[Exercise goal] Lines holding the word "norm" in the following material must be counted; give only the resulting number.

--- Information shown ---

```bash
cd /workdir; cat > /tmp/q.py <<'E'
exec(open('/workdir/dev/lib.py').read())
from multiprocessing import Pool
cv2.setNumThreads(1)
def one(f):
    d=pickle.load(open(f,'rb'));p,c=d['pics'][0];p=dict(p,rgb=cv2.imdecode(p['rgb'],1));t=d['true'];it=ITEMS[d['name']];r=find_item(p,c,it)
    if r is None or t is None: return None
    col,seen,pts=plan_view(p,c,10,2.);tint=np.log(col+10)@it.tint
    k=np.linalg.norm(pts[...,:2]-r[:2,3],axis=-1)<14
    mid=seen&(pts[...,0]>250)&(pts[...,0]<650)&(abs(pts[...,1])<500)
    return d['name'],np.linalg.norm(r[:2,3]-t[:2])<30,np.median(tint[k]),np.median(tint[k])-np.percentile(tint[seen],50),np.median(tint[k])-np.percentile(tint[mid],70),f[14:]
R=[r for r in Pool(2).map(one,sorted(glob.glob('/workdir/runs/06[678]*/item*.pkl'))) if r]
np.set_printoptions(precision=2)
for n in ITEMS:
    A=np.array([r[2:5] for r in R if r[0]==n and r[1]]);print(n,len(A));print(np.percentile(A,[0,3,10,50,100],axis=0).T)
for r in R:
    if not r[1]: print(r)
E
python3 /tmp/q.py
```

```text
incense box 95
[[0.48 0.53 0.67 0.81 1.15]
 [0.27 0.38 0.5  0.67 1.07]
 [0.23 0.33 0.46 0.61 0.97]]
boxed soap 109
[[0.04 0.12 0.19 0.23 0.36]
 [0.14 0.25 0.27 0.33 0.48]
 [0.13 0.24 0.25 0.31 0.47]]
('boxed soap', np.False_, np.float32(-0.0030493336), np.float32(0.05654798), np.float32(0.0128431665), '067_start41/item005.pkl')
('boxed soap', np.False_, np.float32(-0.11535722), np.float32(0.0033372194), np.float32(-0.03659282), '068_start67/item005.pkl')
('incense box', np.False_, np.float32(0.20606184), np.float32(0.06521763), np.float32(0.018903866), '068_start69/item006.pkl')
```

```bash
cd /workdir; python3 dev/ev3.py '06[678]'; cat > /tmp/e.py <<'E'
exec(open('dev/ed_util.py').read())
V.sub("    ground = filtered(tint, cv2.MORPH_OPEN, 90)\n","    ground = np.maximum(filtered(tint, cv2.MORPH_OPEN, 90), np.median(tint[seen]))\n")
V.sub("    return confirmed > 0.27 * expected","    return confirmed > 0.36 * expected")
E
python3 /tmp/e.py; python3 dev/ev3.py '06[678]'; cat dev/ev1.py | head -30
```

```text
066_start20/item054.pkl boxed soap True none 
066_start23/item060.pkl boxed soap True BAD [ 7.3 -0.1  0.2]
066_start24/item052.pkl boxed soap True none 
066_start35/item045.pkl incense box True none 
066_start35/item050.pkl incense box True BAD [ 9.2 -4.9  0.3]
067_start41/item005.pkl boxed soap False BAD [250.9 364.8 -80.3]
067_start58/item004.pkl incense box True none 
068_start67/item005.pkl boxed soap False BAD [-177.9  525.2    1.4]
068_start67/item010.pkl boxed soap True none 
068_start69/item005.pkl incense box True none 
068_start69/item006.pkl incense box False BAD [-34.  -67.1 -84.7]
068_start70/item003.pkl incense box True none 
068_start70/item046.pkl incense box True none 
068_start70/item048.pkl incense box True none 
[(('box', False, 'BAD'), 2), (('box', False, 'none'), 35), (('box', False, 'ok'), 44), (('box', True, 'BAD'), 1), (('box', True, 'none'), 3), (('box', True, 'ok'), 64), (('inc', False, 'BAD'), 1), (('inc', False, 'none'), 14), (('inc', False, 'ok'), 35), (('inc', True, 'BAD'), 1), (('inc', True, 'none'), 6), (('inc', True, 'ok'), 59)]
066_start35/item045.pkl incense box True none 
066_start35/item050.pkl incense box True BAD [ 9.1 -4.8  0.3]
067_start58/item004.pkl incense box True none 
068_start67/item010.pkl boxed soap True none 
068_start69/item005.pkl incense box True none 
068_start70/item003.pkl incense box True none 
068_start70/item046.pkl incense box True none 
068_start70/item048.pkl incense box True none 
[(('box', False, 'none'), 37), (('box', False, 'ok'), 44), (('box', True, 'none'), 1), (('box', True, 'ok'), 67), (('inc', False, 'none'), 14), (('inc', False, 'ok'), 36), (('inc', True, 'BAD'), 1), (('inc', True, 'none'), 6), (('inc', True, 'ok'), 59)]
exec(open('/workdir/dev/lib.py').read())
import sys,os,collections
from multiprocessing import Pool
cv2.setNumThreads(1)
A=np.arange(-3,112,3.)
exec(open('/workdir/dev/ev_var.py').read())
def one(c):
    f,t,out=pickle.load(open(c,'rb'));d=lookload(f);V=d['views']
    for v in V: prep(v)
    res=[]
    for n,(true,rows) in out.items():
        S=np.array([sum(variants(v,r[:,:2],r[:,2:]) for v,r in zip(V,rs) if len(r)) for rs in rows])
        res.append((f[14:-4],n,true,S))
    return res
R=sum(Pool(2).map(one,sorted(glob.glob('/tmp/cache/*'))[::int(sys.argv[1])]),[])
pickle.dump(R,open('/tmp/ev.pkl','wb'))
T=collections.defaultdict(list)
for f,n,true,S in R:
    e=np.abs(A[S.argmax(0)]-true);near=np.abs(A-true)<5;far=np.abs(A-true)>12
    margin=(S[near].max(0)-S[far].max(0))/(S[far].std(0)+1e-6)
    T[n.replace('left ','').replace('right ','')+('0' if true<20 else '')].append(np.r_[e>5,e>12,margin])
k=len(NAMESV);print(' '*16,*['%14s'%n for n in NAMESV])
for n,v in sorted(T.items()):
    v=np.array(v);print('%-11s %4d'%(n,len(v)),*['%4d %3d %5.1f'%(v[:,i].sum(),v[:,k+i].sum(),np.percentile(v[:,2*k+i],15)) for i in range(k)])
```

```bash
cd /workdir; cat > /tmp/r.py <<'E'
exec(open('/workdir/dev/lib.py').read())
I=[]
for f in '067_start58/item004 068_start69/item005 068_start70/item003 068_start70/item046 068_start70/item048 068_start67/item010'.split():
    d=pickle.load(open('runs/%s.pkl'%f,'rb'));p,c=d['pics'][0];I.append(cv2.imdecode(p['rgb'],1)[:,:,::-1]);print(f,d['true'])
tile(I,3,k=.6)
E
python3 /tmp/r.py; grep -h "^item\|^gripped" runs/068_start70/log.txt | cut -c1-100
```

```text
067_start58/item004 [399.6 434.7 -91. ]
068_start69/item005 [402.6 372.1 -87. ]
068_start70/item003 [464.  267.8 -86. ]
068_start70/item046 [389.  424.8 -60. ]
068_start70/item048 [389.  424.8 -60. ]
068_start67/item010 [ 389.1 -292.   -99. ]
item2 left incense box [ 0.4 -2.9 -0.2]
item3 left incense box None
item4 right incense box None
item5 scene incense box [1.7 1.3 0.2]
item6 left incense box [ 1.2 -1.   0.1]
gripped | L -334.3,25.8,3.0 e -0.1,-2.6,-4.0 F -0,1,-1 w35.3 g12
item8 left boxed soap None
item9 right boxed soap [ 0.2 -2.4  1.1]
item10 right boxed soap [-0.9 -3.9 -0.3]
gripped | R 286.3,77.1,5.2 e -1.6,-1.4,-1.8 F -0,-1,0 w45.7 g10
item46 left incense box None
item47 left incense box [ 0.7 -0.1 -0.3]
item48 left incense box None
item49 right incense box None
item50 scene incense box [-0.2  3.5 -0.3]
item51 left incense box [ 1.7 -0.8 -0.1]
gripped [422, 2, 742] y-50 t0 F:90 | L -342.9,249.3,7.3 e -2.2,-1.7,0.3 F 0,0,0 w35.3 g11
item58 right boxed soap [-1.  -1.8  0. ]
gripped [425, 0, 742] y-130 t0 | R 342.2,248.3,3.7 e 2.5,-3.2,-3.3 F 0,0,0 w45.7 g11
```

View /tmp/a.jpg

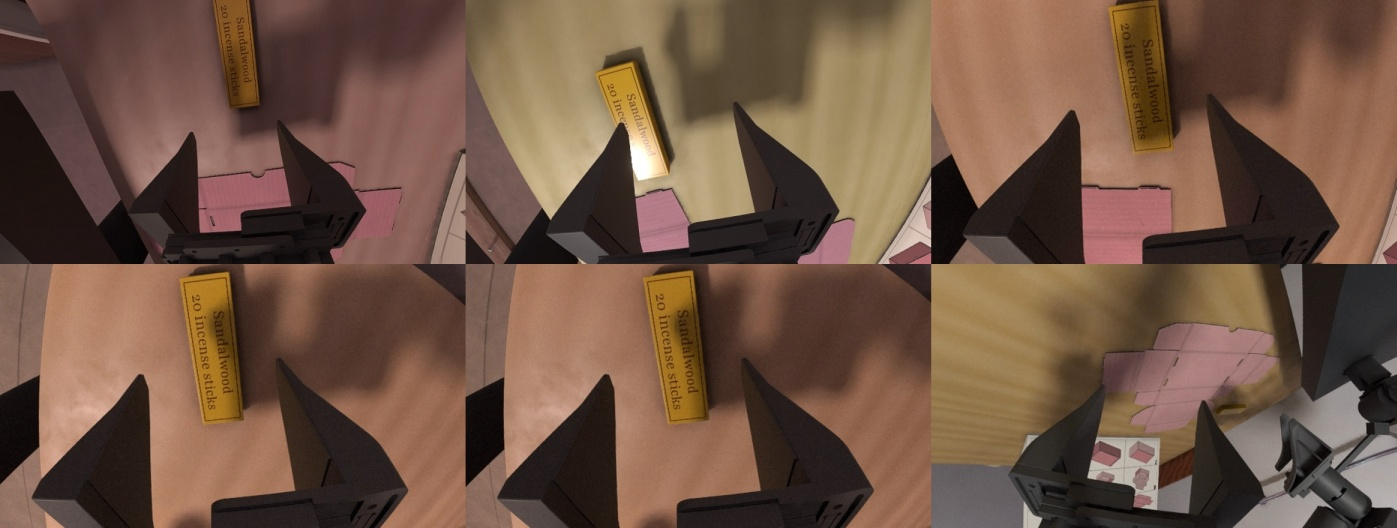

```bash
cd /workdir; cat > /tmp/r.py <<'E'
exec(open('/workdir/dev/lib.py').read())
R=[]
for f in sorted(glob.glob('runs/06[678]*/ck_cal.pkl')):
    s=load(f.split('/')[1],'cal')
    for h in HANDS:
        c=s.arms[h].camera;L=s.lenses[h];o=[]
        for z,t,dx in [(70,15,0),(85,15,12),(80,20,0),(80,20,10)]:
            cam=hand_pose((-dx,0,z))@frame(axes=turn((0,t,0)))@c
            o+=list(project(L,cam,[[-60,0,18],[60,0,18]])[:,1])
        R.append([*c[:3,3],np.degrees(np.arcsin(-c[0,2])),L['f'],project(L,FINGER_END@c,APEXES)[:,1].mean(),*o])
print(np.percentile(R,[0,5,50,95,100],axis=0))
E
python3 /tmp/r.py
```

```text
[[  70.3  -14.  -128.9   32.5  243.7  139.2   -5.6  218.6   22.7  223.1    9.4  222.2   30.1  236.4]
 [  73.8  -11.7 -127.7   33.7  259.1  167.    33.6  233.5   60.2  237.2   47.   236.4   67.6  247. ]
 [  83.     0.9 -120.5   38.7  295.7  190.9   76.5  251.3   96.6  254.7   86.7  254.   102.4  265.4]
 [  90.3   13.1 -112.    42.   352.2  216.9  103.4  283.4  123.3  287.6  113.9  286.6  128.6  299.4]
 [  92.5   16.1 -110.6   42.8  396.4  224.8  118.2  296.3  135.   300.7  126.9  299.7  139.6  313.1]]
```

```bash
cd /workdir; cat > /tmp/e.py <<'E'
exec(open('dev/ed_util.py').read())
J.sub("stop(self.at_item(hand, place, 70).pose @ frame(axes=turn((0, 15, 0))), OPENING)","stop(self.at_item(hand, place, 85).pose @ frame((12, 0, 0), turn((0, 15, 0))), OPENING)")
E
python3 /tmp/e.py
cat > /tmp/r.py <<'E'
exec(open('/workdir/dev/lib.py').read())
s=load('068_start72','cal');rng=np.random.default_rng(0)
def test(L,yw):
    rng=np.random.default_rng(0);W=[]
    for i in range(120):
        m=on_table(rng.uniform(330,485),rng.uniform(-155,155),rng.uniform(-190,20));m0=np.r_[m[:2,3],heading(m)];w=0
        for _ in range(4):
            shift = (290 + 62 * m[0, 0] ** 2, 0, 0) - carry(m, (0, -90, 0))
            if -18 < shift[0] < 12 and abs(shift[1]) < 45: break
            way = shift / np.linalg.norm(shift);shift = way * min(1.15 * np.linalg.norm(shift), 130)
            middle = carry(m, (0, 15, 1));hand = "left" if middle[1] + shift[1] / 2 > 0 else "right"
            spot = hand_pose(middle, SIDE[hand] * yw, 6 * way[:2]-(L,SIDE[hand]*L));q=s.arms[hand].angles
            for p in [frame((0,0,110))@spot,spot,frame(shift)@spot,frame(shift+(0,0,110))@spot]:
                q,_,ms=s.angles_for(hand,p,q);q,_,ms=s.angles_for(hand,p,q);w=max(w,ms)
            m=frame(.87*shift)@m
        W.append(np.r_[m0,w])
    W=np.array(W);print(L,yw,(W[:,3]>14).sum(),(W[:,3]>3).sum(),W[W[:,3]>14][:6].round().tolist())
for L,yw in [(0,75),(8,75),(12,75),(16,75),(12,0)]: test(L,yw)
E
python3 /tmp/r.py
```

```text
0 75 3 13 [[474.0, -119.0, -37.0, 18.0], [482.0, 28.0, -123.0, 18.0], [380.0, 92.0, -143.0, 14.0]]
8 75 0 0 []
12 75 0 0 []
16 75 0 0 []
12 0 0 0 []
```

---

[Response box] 3